By Geoffrey Smith
Investing.com -- European stocks may have had a wretched year so far, but they still have further to fall, according to Goldman Sachs analysts.
Goldman's equity strategists told clients in a note they expect to see the STOXX 600 at 360 on a three-month basis, down around another 8% from its current levels, with cyclical, chemicals, and construction stocks all likely to underperform in the current environment of slowing growth and rising interest rates.
They expect the index to recover to 380 on a six-month view and then to hit 410 within 12 months.
Even at that level, however, Europe's benchmark stock index would still be down some 17% from its peak in January of this year – excluding dividend payments.
"To see a trough, we believe we need (i) genuinely low valuations, (ii) an end to the deterioration in growth (even if the level of GDP is not at a trough), (iii) a peak in inflation and rates and (iv) light positioning," Goldman said. "We would argue we are not decisively there for any of these in the U.S. or Europe."
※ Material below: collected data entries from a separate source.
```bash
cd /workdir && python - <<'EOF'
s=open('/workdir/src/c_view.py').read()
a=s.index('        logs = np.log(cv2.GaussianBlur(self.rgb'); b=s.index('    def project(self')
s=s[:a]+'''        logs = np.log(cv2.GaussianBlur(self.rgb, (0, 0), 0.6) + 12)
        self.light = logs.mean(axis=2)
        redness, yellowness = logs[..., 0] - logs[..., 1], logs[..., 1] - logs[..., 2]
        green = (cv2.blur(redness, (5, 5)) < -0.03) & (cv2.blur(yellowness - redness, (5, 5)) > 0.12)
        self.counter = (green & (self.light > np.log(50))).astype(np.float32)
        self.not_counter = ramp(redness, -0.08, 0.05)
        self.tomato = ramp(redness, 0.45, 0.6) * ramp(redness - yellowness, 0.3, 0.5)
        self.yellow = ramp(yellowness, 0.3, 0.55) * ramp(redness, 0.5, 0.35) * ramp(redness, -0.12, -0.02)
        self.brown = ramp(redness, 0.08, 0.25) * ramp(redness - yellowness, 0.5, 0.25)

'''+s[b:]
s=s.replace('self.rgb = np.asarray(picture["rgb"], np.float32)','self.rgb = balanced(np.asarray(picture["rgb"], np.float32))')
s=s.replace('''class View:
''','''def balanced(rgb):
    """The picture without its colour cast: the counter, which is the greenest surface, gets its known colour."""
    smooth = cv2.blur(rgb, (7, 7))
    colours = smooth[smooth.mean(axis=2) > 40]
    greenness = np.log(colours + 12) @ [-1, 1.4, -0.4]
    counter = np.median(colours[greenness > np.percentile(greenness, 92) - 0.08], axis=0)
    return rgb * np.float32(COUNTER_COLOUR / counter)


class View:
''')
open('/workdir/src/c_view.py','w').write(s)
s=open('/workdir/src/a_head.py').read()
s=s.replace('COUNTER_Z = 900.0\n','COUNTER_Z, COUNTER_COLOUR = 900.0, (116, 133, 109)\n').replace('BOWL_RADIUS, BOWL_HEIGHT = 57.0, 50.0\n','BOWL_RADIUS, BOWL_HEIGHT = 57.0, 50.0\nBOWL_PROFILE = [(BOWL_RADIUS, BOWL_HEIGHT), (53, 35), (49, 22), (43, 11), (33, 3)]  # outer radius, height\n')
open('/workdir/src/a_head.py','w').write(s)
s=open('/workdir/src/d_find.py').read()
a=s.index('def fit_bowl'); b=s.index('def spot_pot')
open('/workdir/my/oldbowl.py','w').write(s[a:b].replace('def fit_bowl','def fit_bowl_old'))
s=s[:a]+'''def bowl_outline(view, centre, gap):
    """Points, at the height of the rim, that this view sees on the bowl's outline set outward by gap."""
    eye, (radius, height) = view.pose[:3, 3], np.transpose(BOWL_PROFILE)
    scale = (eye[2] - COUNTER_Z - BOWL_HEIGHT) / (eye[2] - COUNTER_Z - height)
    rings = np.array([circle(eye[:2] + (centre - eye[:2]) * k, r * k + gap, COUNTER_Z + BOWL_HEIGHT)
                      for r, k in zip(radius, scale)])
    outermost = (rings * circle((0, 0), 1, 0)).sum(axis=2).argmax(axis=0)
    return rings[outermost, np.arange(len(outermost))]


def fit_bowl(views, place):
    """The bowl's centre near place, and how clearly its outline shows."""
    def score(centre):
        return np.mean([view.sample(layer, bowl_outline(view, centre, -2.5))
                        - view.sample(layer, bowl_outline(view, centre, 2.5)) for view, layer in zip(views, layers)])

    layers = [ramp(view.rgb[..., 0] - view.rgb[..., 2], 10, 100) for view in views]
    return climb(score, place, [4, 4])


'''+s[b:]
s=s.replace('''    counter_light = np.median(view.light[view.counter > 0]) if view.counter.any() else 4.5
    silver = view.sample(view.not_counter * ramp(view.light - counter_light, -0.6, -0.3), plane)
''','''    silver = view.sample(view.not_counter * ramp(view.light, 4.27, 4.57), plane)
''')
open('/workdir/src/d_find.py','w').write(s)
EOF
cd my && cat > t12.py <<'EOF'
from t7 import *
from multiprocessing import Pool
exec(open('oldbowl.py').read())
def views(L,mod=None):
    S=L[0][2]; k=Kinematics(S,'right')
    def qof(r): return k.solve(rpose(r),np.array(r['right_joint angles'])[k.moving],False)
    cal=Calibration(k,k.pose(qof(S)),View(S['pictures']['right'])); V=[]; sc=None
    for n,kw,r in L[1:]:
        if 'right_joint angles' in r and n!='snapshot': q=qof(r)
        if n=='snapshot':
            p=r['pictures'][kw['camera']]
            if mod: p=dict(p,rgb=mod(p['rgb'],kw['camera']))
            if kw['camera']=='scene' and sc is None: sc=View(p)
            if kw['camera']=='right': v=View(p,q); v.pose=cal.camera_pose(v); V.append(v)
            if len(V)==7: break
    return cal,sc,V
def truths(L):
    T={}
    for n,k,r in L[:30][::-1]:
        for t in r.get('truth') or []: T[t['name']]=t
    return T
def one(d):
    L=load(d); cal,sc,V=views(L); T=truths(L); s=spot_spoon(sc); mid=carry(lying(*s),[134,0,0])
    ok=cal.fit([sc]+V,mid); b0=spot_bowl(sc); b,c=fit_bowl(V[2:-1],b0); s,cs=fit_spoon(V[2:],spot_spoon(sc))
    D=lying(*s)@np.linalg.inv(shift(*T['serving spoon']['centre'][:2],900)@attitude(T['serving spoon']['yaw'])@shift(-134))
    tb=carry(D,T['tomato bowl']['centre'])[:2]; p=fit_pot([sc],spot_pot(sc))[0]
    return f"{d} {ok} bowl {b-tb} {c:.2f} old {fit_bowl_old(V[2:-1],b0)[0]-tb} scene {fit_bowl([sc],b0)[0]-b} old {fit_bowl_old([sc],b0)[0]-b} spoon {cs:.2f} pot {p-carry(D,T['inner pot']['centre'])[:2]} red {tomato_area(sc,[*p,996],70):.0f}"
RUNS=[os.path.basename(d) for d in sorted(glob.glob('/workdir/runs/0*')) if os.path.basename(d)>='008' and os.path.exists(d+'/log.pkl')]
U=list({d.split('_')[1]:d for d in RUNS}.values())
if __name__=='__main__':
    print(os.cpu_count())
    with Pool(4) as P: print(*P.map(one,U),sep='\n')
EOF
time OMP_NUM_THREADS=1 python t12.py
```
Currency weakness is likely to support earnings in the current year – the euro is down 15% against the dollar so far in 2022, and STOXX 600 companies earn 55% of their revenue outside Europe – but Goldman argues that a 0.4% drop in Eurozone GDP next year will more than offset that tailwind. Its analysts expect earnings per share to fall 17% in 2023.
The analysts pointed out that consensus estimates for earnings have been slow to reflect a poorer economic outlook, visible in various surveys and hard economic data over recent months. They cited consensus estimates compiled by FactSet which suggests analysts still expect earnings to rise 3% next year and 6% in 2024.
"There is a substantial gap between the survey data which has moved into contraction, and EPS estimates which have flattened modestly but remain far above the levels normally associated with this pace of economic growth," Goldman said.